El Tribunal de Juicio de la Tercera Circunscripción Judicial, con asiento en Mercedes, condenó a Guillermo Nicolás Gutiérrez a 12 años de prisión por los delitos de estafa, abuso sexual con acceso carnal y coautor de extorsión. Rita Aurora Romero recibió una condena de cinco años por extorsión y fue absuelta por estafa.
En Corrientes, el Tribunal de Juicio de la Tercera Circunscripción Judicial, con asiento en Mercedes, dictó sentencia en una causa que expuso una modalidad de estafa que combina redes sociales, construcción de confianza y manipulación emocional. El fallo condenó a Guillermo Nicolás Gutiérrez a 12 años de prisión por los delitos de estafa, abuso sexual con acceso carnal y coautor de extorsión, todos bajo la modalidad de delito continuado y en concurso real.

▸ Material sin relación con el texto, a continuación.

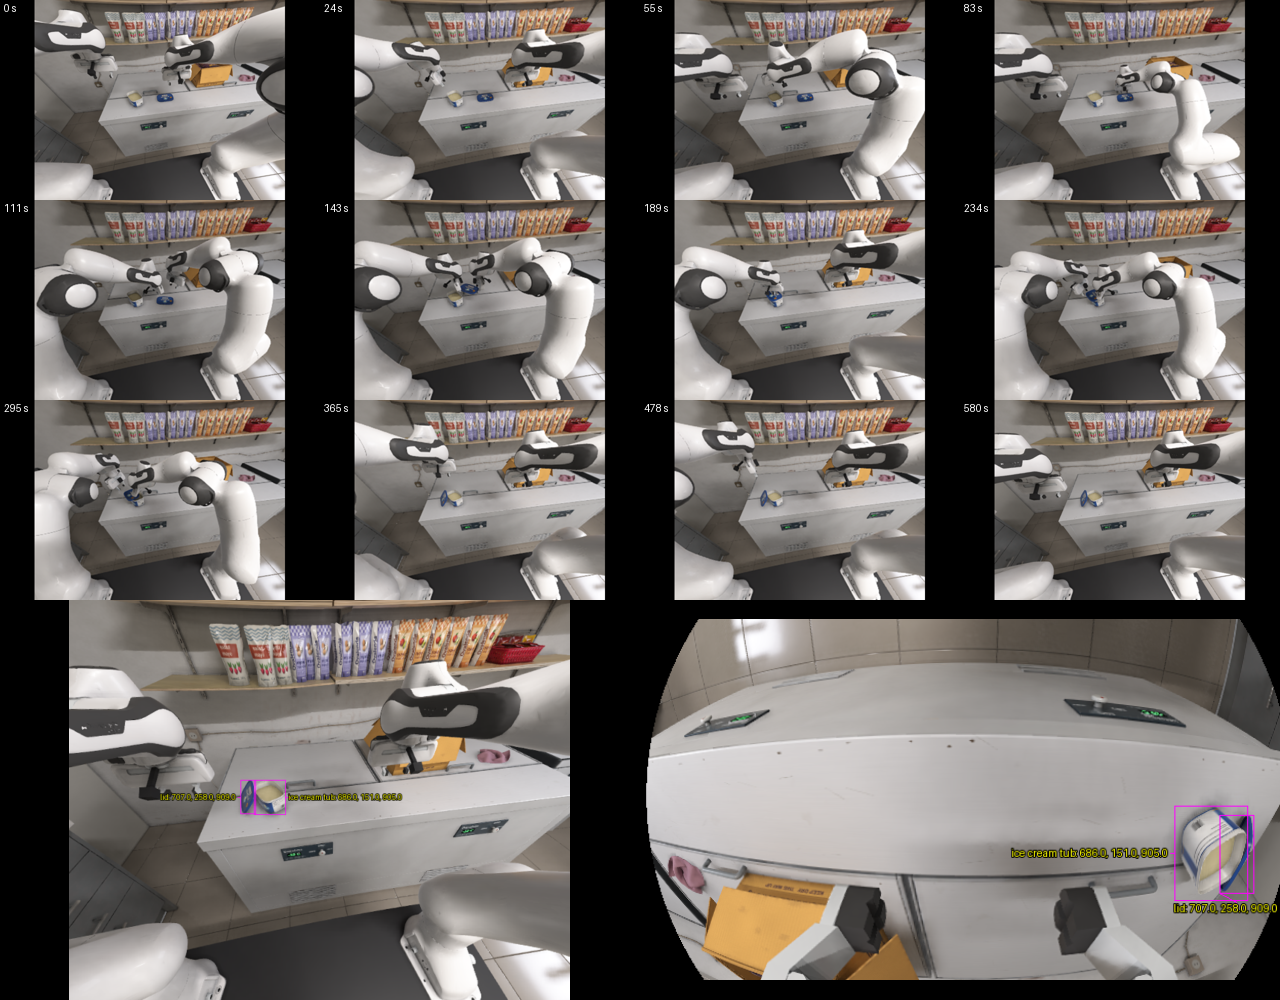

Rita Aurora Romero fue condenada a cinco años de prisión como coautora del delito de extorsión y absuelta por el delito de estafa por insuficiencia probatoria.
Según la acusación que llegó a juicio, entre octubre de 2023 y enero de 2024, los imputados crearon un perfil falso de Facebook identificado como «Rosa Vidente Espiritual Estela». A partir de allí establecieron contacto con una mujer que atravesaba una situación de vulnerabilidad emocional. La propuesta inicial se presentó como una oferta de ayuda: quienes manejaban el perfil se mostraban como una supuesta curandera capaz de realizar «curaciones espirituales» y comenzaron a solicitar dinero para sostener esos rituales.
Con el avance del vínculo, aparecieron nuevos pedidos, entre ellos el envío de imágenes y videos íntimos que, según se le indicaba a la víctima, formaban parte del supuesto tratamiento. La causa sostiene que posteriormente ese material fue utilizado para exigir nuevas transferencias económicas bajo amenazas de difusión. La investigación también concluyó que Gutiérrez utilizó ese contexto para concretar encuentros personales bajo el argumento de realizar «limpiezas espirituales», instancia en la que ocurrieron los hechos de abuso sexual por los que fue condenado.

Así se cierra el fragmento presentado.